Protix, a Netherlands-based company, has raised €45 million ($50.5 million) in equity and debt funding to expand its insect farming business. This is the largest investment in the nascent insect farming industry to-date, according to Protix and its investors.
Dutch food and agriculture bank Rabobank invested in the round alongside Aqua-Spark, the sustainable aquaculture investment fund, Dutch government-backed Brabant Development Agency (BOM) and other private investors.
Protix farms insects predominantly for animal and aquaculture feed, with feed products in over 12 countries, ranging from pig and poultry to pet food specialties. It has four products — feed ingredients Protix Protein X, Protix Lipid X, Protix Chitin X, and a fertilizer Protix Flytilyzer X — which are all currently derived from Black Soldier Fly (BSF). It is also moving into the food sector.

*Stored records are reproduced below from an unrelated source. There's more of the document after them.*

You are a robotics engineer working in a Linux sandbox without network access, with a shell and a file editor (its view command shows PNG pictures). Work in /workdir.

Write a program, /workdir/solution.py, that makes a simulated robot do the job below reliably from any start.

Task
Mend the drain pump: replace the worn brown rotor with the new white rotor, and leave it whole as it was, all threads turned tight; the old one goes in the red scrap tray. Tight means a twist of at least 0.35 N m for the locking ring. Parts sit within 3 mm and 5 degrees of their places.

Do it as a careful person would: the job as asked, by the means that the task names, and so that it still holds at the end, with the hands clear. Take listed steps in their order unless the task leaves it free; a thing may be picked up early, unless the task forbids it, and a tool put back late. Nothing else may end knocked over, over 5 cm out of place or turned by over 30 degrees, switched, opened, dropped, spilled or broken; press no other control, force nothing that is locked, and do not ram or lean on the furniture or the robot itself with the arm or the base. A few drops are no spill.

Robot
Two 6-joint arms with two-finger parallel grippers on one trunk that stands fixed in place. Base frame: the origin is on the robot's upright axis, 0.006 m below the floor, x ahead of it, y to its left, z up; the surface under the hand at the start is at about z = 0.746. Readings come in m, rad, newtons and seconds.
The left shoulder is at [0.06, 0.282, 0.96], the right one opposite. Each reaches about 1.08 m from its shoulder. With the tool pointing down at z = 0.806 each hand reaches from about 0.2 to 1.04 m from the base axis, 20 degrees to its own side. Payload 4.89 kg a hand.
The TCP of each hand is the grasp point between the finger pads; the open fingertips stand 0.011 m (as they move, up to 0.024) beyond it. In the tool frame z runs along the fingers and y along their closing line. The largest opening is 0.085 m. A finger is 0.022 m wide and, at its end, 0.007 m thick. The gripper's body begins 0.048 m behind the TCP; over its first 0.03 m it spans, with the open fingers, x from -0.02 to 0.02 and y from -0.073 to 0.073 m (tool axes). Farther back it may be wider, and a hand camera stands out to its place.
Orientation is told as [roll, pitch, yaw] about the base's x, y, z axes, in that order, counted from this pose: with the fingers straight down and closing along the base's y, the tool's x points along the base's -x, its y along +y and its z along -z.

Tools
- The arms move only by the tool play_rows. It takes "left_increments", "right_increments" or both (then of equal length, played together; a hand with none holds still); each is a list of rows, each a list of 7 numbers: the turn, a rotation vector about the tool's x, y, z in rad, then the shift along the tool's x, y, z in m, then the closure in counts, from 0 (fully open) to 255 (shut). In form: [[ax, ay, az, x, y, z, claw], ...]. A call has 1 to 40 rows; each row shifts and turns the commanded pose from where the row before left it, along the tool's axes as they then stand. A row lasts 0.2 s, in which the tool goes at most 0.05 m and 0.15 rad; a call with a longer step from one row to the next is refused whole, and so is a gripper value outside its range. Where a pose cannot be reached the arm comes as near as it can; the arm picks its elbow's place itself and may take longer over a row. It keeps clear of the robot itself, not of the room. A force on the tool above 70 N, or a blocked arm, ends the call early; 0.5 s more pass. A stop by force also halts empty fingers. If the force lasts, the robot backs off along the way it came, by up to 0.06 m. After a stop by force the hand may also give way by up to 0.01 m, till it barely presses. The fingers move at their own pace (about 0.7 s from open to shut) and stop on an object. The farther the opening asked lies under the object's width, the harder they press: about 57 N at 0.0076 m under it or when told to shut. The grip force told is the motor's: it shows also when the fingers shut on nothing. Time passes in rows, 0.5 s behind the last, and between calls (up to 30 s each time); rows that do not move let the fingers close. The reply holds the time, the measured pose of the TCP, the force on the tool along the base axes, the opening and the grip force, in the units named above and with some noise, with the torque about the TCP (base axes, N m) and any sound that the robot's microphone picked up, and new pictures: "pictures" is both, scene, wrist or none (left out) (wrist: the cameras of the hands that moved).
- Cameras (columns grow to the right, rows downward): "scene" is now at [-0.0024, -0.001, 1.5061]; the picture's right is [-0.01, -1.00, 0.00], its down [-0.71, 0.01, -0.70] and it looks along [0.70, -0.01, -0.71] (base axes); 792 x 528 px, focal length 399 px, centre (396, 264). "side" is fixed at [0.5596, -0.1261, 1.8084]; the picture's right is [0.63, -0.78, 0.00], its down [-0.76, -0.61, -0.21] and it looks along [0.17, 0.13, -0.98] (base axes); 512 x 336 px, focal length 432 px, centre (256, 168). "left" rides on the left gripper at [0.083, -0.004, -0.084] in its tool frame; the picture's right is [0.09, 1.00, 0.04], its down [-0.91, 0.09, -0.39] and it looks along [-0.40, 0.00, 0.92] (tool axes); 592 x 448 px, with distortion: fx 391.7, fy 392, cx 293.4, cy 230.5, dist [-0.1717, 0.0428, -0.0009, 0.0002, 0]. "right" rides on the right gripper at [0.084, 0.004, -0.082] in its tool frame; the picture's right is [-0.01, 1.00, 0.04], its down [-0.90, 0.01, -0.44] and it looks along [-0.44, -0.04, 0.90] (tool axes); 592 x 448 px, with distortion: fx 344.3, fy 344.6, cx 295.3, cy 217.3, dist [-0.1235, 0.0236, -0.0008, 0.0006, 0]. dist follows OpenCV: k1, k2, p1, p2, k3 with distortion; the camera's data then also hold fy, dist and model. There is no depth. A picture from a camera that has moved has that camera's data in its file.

Insects are increasingly seen as a viable and low-impact protein alternative, because they can be reared on waste and are much more resource efficient versus other sources of protein and feed such as soy, corn, forage fish and meat.
Aqua-Spark, which is investing in Protix for its potential to replace fishmeal with insects for aquaculture feed, had been looking deeply at insect production for a long time, surveying over 45 insect producers globally, according to Mike Velings, founder of the Dutch open-ended fund. Aquaculture feed demand is set to increase eight times before the end of the century, according to Aqua-Spark, in what some analysts value as a $100 billion industry, where neither wild forage fish nor soy are viable long-term solutions.
“We took the time to find the right partner and one that could take this to scale because we think insects have the potential to really become a mainstream ingredient in fish feed,” he said. “But the main problem for us in looking at the sector was the ability for these players to scale, because that’s really not easy.”
Insect farms are tough to scale because they are capital intensive; operators need a lot of capital to build the insect factories in what Velings calls a “chicken and egg situation” where you don’t have the offtake to get finance to pay for construction, but you need the finance to get the offtake.
Securing feedstock — the waste you feed the insects such as unsold fruits or grain byproducts — can also be tricky in the right quantities, he added.
Protix cofounder and CEO Kees Aarts, a former McKinsey & Co employee, says that Prolix has cracked the scalability challenge by optimizing the three consecutive processes of industrial insect production: breeding, rearing, and processing.
“Through advanced data monitoring and proprietary technology, we’ve been able to optimize these processes,” he told AgFunderNews. “The combination of highly talented people, data infrastructure, and automation have created modular designs that can scale quickly and produce at the highest standards.”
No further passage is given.